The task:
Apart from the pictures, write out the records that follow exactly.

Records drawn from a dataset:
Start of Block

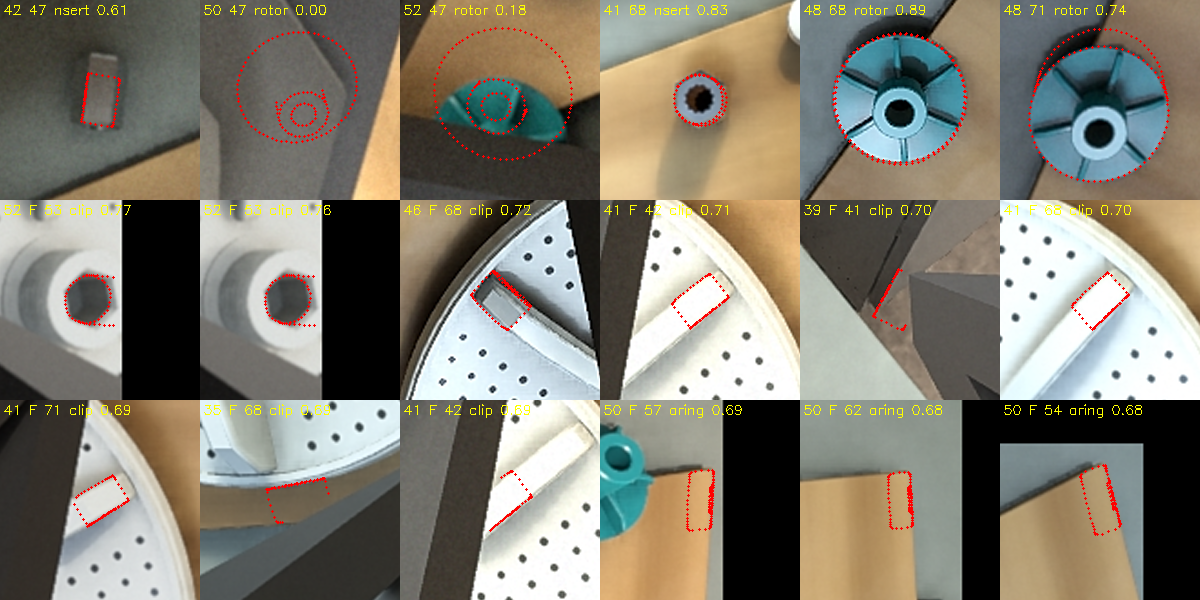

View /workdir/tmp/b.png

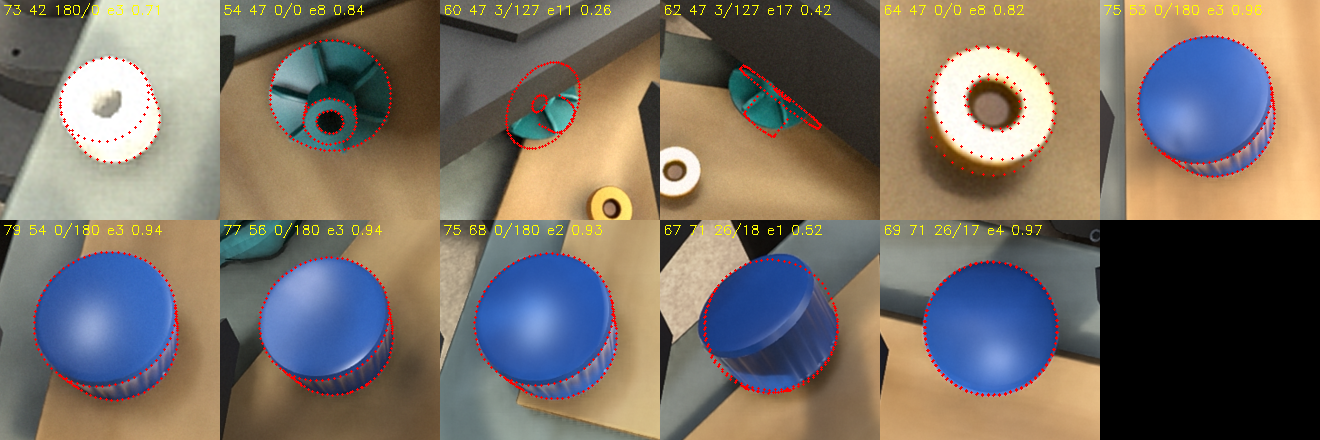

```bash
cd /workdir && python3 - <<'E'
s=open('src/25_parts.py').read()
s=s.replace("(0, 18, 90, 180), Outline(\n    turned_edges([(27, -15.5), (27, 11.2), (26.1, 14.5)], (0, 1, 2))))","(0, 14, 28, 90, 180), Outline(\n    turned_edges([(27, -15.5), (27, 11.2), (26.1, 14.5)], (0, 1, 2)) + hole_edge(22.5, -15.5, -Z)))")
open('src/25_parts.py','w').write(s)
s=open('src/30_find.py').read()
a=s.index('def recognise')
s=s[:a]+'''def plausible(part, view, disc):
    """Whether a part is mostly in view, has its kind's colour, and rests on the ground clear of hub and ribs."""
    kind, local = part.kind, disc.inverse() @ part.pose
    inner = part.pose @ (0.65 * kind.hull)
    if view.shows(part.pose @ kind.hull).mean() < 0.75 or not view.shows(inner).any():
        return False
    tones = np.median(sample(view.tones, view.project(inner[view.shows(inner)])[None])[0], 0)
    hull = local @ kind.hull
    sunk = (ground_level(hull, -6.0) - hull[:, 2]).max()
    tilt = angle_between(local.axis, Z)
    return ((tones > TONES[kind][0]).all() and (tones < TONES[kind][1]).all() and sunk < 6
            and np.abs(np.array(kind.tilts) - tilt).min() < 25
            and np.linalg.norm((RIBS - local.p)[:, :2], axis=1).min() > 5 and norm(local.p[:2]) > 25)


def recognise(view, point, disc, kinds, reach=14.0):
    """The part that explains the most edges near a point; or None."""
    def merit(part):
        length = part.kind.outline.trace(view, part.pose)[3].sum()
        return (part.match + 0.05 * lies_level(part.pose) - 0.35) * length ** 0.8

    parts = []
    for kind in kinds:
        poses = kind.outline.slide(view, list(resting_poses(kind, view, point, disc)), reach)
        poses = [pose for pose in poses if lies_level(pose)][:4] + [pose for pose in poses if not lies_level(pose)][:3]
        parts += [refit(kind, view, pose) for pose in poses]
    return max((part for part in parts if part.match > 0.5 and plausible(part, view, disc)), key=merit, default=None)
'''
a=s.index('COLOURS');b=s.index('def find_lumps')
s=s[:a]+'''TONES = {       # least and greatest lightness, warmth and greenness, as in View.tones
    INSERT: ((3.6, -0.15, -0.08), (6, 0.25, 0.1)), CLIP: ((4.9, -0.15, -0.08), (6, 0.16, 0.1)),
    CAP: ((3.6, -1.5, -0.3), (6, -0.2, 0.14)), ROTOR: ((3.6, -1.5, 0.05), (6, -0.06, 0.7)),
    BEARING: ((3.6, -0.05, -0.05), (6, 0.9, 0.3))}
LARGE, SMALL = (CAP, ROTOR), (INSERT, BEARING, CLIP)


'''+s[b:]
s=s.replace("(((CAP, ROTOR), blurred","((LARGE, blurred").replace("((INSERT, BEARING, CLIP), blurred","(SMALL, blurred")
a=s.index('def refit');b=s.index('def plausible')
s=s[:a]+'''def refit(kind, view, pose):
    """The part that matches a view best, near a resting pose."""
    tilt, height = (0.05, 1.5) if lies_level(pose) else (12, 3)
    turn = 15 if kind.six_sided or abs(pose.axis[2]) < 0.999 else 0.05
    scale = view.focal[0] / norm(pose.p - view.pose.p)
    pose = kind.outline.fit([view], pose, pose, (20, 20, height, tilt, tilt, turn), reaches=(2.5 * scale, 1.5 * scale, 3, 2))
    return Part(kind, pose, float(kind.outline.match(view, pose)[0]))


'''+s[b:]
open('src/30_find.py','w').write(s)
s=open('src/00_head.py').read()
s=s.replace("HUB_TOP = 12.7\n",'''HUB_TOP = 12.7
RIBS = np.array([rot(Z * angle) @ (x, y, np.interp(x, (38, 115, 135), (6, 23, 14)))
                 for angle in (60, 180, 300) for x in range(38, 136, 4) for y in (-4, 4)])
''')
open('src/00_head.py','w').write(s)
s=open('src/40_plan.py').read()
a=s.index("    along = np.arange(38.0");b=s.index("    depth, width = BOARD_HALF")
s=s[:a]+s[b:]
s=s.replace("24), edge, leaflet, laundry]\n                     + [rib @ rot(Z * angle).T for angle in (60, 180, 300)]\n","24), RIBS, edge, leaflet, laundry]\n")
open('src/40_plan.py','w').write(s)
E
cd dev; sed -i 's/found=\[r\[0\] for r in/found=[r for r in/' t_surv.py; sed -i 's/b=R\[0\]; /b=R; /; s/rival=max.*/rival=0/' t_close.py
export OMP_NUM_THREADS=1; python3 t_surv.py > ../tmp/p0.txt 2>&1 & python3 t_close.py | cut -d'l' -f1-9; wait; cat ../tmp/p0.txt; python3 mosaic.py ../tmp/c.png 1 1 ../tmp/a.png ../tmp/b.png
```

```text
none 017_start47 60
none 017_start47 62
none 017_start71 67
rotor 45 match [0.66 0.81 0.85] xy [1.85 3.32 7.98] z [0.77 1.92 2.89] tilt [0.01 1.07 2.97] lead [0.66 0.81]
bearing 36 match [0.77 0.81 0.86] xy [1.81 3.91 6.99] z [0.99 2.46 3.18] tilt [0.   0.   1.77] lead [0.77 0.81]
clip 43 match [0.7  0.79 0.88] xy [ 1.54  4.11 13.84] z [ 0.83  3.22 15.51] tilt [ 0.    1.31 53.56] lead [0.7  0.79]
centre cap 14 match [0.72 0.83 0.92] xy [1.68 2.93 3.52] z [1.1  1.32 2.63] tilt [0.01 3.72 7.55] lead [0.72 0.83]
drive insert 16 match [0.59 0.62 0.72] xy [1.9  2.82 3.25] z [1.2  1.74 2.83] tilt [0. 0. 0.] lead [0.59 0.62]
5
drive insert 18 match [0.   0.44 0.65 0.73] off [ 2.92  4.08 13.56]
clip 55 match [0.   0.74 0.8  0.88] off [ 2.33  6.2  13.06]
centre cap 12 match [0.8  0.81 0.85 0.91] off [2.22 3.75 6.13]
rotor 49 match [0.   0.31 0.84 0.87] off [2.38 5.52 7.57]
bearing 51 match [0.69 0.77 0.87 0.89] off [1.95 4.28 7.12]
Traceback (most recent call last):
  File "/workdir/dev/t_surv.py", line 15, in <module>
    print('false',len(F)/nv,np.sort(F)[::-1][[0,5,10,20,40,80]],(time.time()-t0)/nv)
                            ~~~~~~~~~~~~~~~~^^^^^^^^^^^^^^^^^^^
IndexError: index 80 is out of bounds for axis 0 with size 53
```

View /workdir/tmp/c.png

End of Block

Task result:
View /workdir/tmp/b.png


```bash
cd /workdir && python3 - <<'E'
s=open('src/25_parts.py').read()
s=s.replace("(0, 18, 90, 180), Outline(\n    turned_edges([(27, -15.5), (27, 11.2), (26.1, 14.5)], (0, 1, 2))))","(0, 14, 28, 90, 180), Outline(\n    turned_edges([(27, -15.5), (27, 11.2), (26.1, 14.5)], (0, 1, 2)) + hole_edge(22.5, -15.5, -Z)))")
open('src/25_parts.py','w').write(s)
s=open('src/30_find.py').read()
a=s.index('def recognise')
s=s[:a]+'''def plausible(part, view, disc):
    """Whether a part is mostly in view, has its kind's colour, and rests on the ground clear of hub and ribs."""
    kind, local = part.kind, disc.inverse() @ part.pose
    inner = part.pose @ (0.65 * kind.hull)
    if view.shows(part.pose @ kind.hull).mean() < 0.75 or not view.shows(inner).any():
        return False
    tones = np.median(sample(view.tones, view.project(inner[view.shows(inner)])[None])[0], 0)
    hull = local @ kind.hull
    sunk = (ground_level(hull, -6.0) - hull[:, 2]).max()
    tilt = angle_between(local.axis, Z)
    return ((tones > TONES[kind][0]).all() and (tones < TONES[kind][1]).all() and sunk < 6
            and np.abs(np.array(kind.tilts) - tilt).min() < 25
            and np.linalg.norm((RIBS - local.p)[:, :2], axis=1).min() > 5 and norm(local.p[:2]) > 25)


def recognise(view, point, disc, kinds, reach=14.0):
    """The part that explains the most edges near a point; or None."""
    def merit(part):
        length = part.kind.outline.trace(view, part.pose)[3].sum()
        return (part.match + 0.05 * lies_level(part.pose) - 0.35) * length ** 0.8

    parts = []
    for kind in kinds:
        poses = kind.outline.slide(view, list(resting_poses(kind, view, point, disc)), reach)
        poses = [pose for pose in poses if lies_level(pose)][:4] + [pose for pose in poses if not lies_level(pose)][:3]
        parts += [refit(kind, view, pose) for pose in poses]
    return max((part for part in parts if part.match > 0.5 and plausible(part, view, disc)), key=merit, default=None)
'''
a=s.index('COLOURS');b=s.index('def find_lumps')
s=s[:a]+'''TONES = {       # least and greatest lightness, warmth and greenness, as in View.tones
    INSERT: ((3.6, -0.15, -0.08), (6, 0.25, 0.1)), CLIP: ((4.9, -0.15, -0.08), (6, 0.16, 0.1)),
    CAP: ((3.6, -1.5, -0.3), (6, -0.2, 0.14)), ROTOR: ((3.6, -1.5, 0.05), (6, -0.06, 0.7)),
    BEARING: ((3.6, -0.05, -0.05), (6, 0.9, 0.3))}
LARGE, SMALL = (CAP, ROTOR), (INSERT, BEARING, CLIP)


'''+s[b:]
s=s.replace("(((CAP, ROTOR), blurred","((LARGE, blurred").replace("((INSERT, BEARING, CLIP), blurred","(SMALL, blurred")
a=s.index('def refit');b=s.index('def plausible')
s=s[:a]+'''def refit(kind, view, pose):
    """The part that matches a view best, near a resting pose."""
    tilt, height = (0.05, 1.5) if lies_level(pose) else (12, 3)
    turn = 15 if kind.six_sided or abs(pose.axis[2]) < 0.999 else 0.05
    scale = view.focal[0] / norm(pose.p - view.pose.p)
    pose = kind.outline.fit([view], pose, pose, (20, 20, height, tilt, tilt, turn), reaches=(2.5 * scale, 1.5 * scale, 3, 2))
    return Part(kind, pose, float(kind.outline.match(view, pose)[0]))


'''+s[b:]
open('src/30_find.py','w').write(s)
s=open('src/00_head.py').read()
s=s.replace("HUB_TOP = 12.7\n",'''HUB_TOP = 12.7
RIBS = np.array([rot(Z * angle) @ (x, y, np.interp(x, (38, 115, 135), (6, 23, 14)))
                 for angle in (60, 180, 300) for x in range(38, 136, 4) for y in (-4, 4)])
''')
open('src/00_head.py','w').write(s)
s=open('src/40_plan.py').read()
a=s.index("    along = np.arange(38.0");b=s.index("    depth, width = BOARD_HALF")
s=s[:a]+s[b:]
s=s.replace("24), edge, leaflet, laundry]\n                     + [rib @ rot(Z * angle).T for angle in (60, 180, 300)]\n","24), RIBS, edge, leaflet, laundry]\n")
open('src/40_plan.py','w').write(s)
E
cd dev; sed -i 's/found=\[r\[0\] for r in/found=[r for r in/' t_surv.py; sed -i 's/b=R\[0\]; /b=R; /; s/rival=max.*/rival=0/' t_close.py
export OMP_NUM_THREADS=1; python3 t_surv.py > ../tmp/p0.txt 2>&1 & python3 t_close.py | cut -d'l' -f1-9; wait; cat ../tmp/p0.txt; python3 mosaic.py ../tmp/c.png 1 1 ../tmp/a.png ../tmp/b.png
```

```text
none 017_start47 60
none 017_start47 62
none 017_start71 67
rotor 45 match [0.66 0.81 0.85] xy [1.85 3.32 7.98] z [0.77 1.92 2.89] tilt [0.01 1.07 2.97] lead [0.66 0.81]
bearing 36 match [0.77 0.81 0.86] xy [1.81 3.91 6.99] z [0.99 2.46 3.18] tilt [0.   0.   1.77] lead [0.77 0.81]
clip 43 match [0.7  0.79 0.88] xy [ 1.54  4.11 13.84] z [ 0.83  3.22 15.51] tilt [ 0.    1.31 53.56] lead [0.7  0.79]
centre cap 14 match [0.72 0.83 0.92] xy [1.68 2.93 3.52] z [1.1  1.32 2.63] tilt [0.01 3.72 7.55] lead [0.72 0.83]
drive insert 16 match [0.59 0.62 0.72] xy [1.9  2.82 3.25] z [1.2  1.74 2.83] tilt [0. 0. 0.] lead [0.59 0.62]
5
drive insert 18 match [0.   0.44 0.65 0.73] off [ 2.92  4.08 13.56]
clip 55 match [0.   0.74 0.8  0.88] off [ 2.33  6.2  13.06]
centre cap 12 match [0.8  0.81 0.85 0.91] off [2.22 3.75 6.13]
rotor 49 match [0.   0.31 0.84 0.87] off [2.38 5.52 7.57]
bearing 51 match [0.69 0.77 0.87 0.89] off [1.95 4.28 7.12]
Traceback (most recent call last):
  File "/workdir/dev/t_surv.py", line 15, in <module>
    print('false',len(F)/nv,np.sort(F)[::-1][[0,5,10,20,40,80]],(time.time()-t0)/nv)
                            ~~~~~~~~~~~~~~~~^^^^^^^^^^^^^^^^^^^
IndexError: index 80 is out of bounds for axis 0 with size 53
```

View /workdir/tmp/c.png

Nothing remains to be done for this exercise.